A lonely postman learns that he’s about to die—and reflects on life as he bargains with a Hawaiian-shirt–wearing devil.
The 30-year-old first-person narrator in filmmaker/novelist Kawamura’s slim novel is, by his own admission, “boring…a monotone guy,” so unimaginative that, when he learns he has a brain tumor, the bucket list he writes down is dull enough that “even the cat looked disgusted with me.” Luckily—or maybe not—a friendly devil, dubbed Aloha, pops onto the scene, and he’s willing to make a deal: an extra day of life in exchange for being allowed to remove something pleasant from the world.

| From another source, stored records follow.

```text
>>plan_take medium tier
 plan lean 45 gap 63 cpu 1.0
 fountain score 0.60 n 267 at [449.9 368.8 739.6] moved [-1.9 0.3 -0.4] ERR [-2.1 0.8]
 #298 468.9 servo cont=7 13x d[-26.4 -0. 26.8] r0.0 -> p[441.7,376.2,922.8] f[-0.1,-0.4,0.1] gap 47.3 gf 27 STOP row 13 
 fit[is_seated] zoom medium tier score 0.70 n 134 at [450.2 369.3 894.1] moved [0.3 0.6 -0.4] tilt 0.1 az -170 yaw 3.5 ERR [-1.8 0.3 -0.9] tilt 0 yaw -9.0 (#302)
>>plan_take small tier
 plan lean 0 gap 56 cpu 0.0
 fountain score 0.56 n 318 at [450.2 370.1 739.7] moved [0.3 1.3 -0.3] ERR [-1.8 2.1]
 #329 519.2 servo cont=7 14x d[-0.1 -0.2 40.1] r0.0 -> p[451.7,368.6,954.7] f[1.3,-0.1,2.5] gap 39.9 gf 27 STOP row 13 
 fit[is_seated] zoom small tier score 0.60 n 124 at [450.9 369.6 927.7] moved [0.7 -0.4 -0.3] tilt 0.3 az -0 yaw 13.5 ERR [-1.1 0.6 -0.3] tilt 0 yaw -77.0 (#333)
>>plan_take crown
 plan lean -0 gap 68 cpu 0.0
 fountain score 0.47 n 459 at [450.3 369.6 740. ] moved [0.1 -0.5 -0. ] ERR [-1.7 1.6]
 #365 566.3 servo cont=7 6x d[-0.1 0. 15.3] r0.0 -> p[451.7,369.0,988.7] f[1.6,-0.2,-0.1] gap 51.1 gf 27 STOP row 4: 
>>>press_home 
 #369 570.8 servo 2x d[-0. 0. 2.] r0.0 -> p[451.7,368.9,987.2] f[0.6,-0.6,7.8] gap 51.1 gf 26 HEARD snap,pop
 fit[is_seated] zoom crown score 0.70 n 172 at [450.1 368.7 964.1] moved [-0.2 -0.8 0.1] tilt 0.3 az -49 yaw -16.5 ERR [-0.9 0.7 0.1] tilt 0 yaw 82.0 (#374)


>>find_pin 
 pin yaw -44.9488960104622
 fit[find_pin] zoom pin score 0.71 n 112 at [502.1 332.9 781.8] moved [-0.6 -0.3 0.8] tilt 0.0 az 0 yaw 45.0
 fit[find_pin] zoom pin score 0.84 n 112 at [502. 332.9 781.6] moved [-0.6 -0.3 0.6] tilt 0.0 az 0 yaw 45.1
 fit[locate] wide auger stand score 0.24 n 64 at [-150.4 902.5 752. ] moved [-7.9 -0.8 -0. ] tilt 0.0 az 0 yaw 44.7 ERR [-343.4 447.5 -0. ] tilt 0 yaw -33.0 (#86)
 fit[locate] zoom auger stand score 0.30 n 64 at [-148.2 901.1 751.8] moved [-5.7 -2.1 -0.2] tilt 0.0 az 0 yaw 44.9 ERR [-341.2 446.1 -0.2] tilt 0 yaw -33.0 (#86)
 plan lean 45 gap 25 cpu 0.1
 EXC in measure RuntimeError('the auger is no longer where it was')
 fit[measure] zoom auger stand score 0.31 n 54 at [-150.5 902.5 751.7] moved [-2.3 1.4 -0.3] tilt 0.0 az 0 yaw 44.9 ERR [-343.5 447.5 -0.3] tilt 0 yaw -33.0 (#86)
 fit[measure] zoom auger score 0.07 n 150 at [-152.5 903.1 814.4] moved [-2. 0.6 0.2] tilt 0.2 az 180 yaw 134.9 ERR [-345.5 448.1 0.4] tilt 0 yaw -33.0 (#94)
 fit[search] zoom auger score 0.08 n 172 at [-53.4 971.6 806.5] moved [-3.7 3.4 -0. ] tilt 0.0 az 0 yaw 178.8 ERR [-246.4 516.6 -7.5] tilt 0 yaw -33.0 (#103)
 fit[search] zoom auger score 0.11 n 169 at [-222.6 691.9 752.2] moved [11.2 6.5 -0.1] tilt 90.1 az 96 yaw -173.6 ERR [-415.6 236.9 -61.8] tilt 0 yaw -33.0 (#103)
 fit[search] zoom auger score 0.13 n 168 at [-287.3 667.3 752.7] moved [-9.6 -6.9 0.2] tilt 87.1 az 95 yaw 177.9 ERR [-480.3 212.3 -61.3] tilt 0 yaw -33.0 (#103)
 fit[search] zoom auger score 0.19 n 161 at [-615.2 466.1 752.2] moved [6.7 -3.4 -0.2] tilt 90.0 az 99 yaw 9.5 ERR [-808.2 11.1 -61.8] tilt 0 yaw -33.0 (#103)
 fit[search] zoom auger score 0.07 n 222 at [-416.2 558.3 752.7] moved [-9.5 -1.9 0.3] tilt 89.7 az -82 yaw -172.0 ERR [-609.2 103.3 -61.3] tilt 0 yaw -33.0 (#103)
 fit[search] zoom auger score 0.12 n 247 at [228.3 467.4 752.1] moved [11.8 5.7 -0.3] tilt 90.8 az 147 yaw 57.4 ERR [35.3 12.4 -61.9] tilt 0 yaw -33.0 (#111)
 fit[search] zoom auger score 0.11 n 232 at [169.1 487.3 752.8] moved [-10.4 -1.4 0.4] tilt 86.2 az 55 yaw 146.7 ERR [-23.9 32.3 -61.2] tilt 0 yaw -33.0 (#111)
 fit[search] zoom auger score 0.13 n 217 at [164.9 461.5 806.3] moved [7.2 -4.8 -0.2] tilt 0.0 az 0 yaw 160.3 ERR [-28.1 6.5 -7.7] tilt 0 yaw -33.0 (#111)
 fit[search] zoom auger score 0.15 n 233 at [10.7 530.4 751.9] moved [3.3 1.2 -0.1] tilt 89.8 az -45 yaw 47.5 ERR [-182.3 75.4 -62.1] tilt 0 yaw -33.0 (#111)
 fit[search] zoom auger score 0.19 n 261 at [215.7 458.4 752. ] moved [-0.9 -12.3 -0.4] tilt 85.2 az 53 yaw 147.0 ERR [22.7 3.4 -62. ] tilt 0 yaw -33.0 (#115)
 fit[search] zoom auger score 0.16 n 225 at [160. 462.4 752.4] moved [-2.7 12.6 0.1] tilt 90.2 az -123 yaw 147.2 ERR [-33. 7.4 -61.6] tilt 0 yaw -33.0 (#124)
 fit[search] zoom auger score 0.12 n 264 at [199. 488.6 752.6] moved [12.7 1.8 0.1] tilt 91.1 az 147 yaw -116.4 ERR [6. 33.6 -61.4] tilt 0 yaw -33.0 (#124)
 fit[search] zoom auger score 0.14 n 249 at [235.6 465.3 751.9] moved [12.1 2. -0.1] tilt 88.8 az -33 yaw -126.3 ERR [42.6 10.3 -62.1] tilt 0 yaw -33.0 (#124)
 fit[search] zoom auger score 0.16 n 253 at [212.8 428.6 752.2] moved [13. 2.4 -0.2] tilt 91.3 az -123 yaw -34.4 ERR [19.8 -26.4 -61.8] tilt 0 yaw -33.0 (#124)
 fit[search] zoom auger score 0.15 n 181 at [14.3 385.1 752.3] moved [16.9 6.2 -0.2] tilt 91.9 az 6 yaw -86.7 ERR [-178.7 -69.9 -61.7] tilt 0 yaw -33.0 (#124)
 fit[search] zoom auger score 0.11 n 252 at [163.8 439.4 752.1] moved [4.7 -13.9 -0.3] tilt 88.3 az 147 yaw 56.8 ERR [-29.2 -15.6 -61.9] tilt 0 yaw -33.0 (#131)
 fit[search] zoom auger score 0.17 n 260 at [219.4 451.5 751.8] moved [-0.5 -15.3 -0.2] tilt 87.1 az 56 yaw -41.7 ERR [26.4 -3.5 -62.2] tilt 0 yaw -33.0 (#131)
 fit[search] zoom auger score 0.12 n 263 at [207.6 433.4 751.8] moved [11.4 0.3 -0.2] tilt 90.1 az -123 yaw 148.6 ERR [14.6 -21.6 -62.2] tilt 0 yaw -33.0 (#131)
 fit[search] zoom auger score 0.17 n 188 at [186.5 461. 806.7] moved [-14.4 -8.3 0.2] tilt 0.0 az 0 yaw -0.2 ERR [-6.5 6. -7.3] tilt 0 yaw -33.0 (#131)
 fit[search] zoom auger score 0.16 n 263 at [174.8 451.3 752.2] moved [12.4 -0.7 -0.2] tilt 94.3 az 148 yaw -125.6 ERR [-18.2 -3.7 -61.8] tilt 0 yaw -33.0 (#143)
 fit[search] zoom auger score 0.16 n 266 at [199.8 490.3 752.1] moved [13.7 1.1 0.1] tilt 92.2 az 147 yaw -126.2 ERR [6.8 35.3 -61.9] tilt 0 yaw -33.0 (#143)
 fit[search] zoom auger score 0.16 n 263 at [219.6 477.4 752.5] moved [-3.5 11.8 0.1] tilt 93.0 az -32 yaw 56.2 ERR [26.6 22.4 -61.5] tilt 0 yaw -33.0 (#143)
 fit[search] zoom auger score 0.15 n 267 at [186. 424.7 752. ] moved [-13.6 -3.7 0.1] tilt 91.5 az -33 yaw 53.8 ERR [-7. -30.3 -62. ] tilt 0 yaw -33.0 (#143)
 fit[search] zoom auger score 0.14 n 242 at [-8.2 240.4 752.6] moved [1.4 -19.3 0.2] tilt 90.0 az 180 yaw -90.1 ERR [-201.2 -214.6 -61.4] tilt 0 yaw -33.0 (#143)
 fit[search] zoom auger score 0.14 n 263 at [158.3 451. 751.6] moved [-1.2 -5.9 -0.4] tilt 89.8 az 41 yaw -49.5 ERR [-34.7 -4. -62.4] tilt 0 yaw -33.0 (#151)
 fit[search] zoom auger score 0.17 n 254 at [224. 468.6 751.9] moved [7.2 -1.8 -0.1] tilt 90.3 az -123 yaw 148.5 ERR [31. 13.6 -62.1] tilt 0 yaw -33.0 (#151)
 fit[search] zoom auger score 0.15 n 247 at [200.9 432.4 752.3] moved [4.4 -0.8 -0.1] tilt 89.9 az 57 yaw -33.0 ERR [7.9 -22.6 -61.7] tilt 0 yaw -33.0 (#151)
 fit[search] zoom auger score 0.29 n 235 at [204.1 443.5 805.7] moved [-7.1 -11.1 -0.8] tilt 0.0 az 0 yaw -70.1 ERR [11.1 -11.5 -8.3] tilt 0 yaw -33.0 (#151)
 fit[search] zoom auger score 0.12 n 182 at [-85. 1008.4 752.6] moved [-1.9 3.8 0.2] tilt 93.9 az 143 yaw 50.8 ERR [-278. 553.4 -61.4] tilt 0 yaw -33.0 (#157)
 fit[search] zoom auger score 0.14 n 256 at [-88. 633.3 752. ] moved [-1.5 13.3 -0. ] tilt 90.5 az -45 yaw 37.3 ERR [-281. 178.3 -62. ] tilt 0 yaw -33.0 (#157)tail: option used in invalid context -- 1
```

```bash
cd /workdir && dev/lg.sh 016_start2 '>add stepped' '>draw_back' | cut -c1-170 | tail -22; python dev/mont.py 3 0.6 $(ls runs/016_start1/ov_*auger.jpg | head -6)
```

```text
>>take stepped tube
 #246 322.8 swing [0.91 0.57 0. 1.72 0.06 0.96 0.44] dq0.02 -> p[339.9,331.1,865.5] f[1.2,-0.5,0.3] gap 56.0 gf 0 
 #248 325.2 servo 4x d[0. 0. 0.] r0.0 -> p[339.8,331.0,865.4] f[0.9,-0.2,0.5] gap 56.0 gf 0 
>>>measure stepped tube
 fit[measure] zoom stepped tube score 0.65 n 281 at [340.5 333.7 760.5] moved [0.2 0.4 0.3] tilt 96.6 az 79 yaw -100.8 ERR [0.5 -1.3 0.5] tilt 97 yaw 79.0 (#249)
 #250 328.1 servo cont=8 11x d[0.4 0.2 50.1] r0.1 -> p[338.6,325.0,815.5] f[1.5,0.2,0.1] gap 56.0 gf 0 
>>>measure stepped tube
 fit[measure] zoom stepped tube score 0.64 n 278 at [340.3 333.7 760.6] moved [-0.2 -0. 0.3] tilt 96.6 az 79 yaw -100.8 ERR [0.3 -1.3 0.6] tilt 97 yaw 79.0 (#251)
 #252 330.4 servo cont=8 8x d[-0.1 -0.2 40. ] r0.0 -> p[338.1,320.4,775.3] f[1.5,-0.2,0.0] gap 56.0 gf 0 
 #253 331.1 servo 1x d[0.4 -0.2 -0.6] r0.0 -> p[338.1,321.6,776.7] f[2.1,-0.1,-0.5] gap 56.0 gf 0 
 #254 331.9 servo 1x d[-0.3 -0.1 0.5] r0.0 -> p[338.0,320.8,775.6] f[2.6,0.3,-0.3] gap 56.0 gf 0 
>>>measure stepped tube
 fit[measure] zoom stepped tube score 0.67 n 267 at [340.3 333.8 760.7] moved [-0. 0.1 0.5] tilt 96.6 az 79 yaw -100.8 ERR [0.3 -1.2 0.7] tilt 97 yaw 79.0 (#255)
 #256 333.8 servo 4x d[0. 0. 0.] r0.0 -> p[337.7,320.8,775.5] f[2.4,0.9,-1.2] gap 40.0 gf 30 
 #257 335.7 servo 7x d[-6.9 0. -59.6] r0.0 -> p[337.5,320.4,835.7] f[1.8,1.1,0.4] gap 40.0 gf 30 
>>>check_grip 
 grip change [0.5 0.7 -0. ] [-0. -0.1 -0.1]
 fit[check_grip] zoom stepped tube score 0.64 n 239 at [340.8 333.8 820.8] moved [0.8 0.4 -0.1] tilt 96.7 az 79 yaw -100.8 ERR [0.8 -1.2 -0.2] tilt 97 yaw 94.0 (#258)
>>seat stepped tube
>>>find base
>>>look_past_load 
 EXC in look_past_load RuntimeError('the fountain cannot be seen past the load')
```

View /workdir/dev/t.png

The first thing excised is phones, which goes well enough. (The narrator is pleasantly surprised to find that “people seemed to have no problem finding something to fill up their free time.”) But deals with the devil do have a way of getting complicated. This leads to shallow musings (“Sometimes, when you rewatch a film after not having seen it for a long time, it makes a totally different impression on you than it did the first time you saw it. Of course, the movie hasn’t changed; it’s you who’s changed") written in prose so awkward, it’s possibly satire (“Tears dripped down onto the letter like warm, salty drops of rain”). Even the postman’s beloved cat, who gains the power of speech, ends up being prim and annoying. The narrator ponders feelings about a lost love, his late mother, and his estranged father in a way that some readers might find moving at times. But for many, whatever made this book a bestseller in Japan is going to be lost in translation.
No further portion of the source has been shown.